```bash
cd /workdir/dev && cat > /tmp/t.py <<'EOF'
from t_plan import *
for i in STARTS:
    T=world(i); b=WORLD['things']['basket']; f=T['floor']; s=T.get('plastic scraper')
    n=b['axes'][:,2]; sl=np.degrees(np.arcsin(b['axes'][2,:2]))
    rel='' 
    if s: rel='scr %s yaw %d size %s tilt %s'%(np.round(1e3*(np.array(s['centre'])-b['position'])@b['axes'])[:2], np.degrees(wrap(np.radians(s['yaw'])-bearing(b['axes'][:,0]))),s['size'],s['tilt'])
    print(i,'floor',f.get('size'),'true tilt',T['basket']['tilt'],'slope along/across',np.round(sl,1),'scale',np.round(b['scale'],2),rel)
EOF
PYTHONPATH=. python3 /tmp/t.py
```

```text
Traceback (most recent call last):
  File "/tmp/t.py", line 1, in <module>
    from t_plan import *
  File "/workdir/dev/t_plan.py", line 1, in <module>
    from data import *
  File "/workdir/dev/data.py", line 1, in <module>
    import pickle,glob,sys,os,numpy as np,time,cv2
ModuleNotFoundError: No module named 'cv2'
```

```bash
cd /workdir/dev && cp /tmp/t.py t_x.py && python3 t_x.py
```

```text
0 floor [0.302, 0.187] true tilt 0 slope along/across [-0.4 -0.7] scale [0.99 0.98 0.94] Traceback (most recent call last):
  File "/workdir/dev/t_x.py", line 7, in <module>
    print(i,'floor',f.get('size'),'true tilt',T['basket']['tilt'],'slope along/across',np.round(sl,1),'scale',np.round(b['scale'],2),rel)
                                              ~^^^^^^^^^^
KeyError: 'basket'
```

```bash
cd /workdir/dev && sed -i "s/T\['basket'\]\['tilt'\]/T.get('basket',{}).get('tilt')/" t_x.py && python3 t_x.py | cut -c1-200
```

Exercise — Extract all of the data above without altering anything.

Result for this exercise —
```bash
cd /workdir/dev && cat > /tmp/t.py <<'EOF'
from t_plan import *
for i in STARTS:
    T=world(i); b=WORLD['things']['basket']; f=T['floor']; s=T.get('plastic scraper')
    n=b['axes'][:,2]; sl=np.degrees(np.arcsin(b['axes'][2,:2]))
    rel='' 
    if s: rel='scr %s yaw %d size %s tilt %s'%(np.round(1e3*(np.array(s['centre'])-b['position'])@b['axes'])[:2], np.degrees(wrap(np.radians(s['yaw'])-bearing(b['axes'][:,0]))),s['size'],s['tilt'])
    print(i,'floor',f.get('size'),'true tilt',T['basket']['tilt'],'slope along/across',np.round(sl,1),'scale',np.round(b['scale'],2),rel)
EOF
PYTHONPATH=. python3 /tmp/t.py
```

```text
Traceback (most recent call last):
  File "/tmp/t.py", line 1, in <module>
    from t_plan import *
  File "/workdir/dev/t_plan.py", line 1, in <module>
    from data import *
  File "/workdir/dev/data.py", line 1, in <module>
    import pickle,glob,sys,os,numpy as np,time,cv2
ModuleNotFoundError: No module named 'cv2'
```

```bash
cd /workdir/dev && cp /tmp/t.py t_x.py && python3 t_x.py
```

```text
0 floor [0.302, 0.187] true tilt 0 slope along/across [-0.4 -0.7] scale [0.99 0.98 0.94] Traceback (most recent call last):
  File "/workdir/dev/t_x.py", line 7, in <module>
    print(i,'floor',f.get('size'),'true tilt',T['basket']['tilt'],'slope along/across',np.round(sl,1),'scale',np.round(b['scale'],2),rel)
                                              ~^^^^^^^^^^
KeyError: 'basket'
```

```bash
cd /workdir/dev && sed -i "s/T\['basket'\]\['tilt'\]/T.get('basket',{}).get('tilt')/" t_x.py && python3 t_x.py | cut -c1-200
```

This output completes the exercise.